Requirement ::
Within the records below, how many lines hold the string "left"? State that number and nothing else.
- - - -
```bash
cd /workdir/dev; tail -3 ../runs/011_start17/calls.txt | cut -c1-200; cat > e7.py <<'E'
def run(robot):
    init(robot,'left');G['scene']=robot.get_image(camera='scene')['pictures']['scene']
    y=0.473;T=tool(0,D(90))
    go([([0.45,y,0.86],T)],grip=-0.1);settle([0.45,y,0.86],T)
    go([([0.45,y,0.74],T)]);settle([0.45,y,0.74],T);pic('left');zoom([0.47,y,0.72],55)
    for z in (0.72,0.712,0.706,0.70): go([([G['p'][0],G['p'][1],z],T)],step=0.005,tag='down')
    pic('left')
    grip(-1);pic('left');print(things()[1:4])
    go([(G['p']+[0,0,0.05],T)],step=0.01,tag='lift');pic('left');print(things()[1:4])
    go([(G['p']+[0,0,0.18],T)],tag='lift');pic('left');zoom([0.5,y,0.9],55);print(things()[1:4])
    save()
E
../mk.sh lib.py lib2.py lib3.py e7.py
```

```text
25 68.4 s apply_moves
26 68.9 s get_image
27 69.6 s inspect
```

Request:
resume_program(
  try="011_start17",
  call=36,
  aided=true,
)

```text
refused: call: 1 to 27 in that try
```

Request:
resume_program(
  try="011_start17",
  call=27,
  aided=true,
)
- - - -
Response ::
6